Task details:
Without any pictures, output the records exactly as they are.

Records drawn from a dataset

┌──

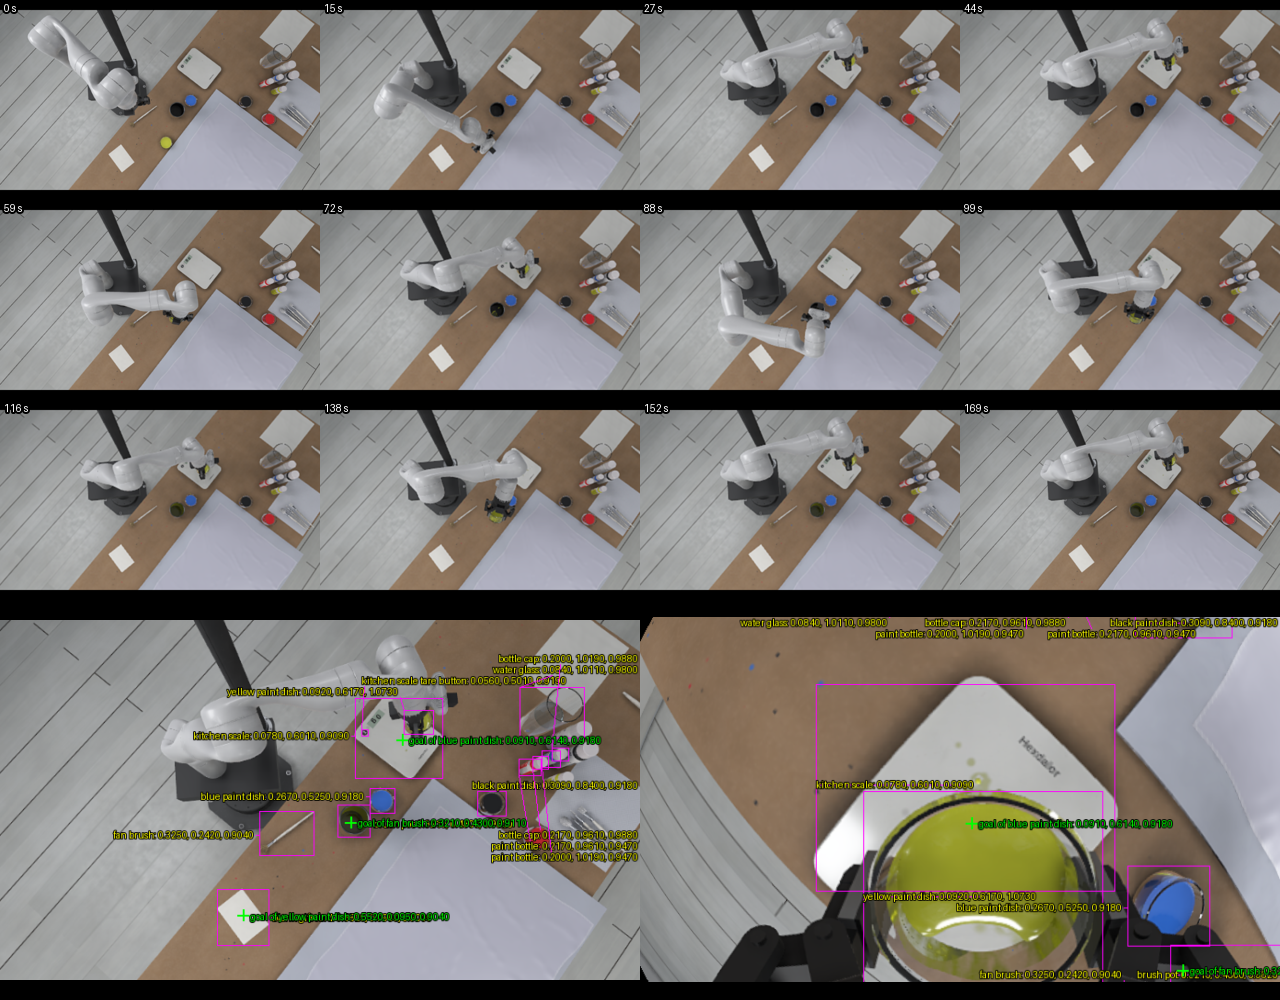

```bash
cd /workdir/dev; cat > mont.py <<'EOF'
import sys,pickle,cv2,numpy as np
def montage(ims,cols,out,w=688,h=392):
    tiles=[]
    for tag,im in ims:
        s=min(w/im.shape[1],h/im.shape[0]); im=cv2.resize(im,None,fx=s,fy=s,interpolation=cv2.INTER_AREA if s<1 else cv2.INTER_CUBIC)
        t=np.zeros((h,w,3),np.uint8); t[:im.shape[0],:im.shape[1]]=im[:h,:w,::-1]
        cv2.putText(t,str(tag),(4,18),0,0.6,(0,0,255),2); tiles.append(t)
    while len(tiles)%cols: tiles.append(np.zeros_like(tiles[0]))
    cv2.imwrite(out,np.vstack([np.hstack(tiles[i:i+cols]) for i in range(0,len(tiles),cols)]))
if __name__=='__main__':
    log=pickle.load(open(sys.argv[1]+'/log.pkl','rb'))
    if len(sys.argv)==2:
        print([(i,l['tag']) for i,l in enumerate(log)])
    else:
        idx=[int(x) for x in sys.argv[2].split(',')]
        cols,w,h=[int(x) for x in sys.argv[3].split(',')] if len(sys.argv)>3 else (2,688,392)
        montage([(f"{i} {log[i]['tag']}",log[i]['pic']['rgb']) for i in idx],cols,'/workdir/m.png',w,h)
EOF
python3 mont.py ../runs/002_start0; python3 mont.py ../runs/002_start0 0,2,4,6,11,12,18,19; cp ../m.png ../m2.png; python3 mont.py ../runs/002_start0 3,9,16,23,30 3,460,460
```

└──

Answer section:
```bash
cd /workdir/dev; cat > mont.py <<'EOF'
import sys,pickle,cv2,numpy as np
def montage(ims,cols,out,w=688,h=392):
    tiles=[]
    for tag,im in ims:
        s=min(w/im.shape[1],h/im.shape[0]); im=cv2.resize(im,None,fx=s,fy=s,interpolation=cv2.INTER_AREA if s<1 else cv2.INTER_CUBIC)
        t=np.zeros((h,w,3),np.uint8); t[:im.shape[0],:im.shape[1]]=im[:h,:w,::-1]
        cv2.putText(t,str(tag),(4,18),0,0.6,(0,0,255),2); tiles.append(t)
    while len(tiles)%cols: tiles.append(np.zeros_like(tiles[0]))
    cv2.imwrite(out,np.vstack([np.hstack(tiles[i:i+cols]) for i in range(0,len(tiles),cols)]))
if __name__=='__main__':
    log=pickle.load(open(sys.argv[1]+'/log.pkl','rb'))
    if len(sys.argv)==2:
        print([(i,l['tag']) for i,l in enumerate(log)])
    else:
        idx=[int(x) for x in sys.argv[2].split(',')]
        cols,w,h=[int(x) for x in sys.argv[3].split(',')] if len(sys.argv)>3 else (2,688,392)
        montage([(f"{i} {log[i]['tag']}",log[i]['pic']['rgb']) for i in idx],cols,'/workdir/m.png',w,h)
EOF
python3 mont.py ../runs/002_start0; python3 mont.py ../runs/002_start0 0,2,4,6,11,12,18,19; cp ../m.png ../m2.png; python3 mont.py ../runs/002_start0 3,9,16,23,30 3,460,460
```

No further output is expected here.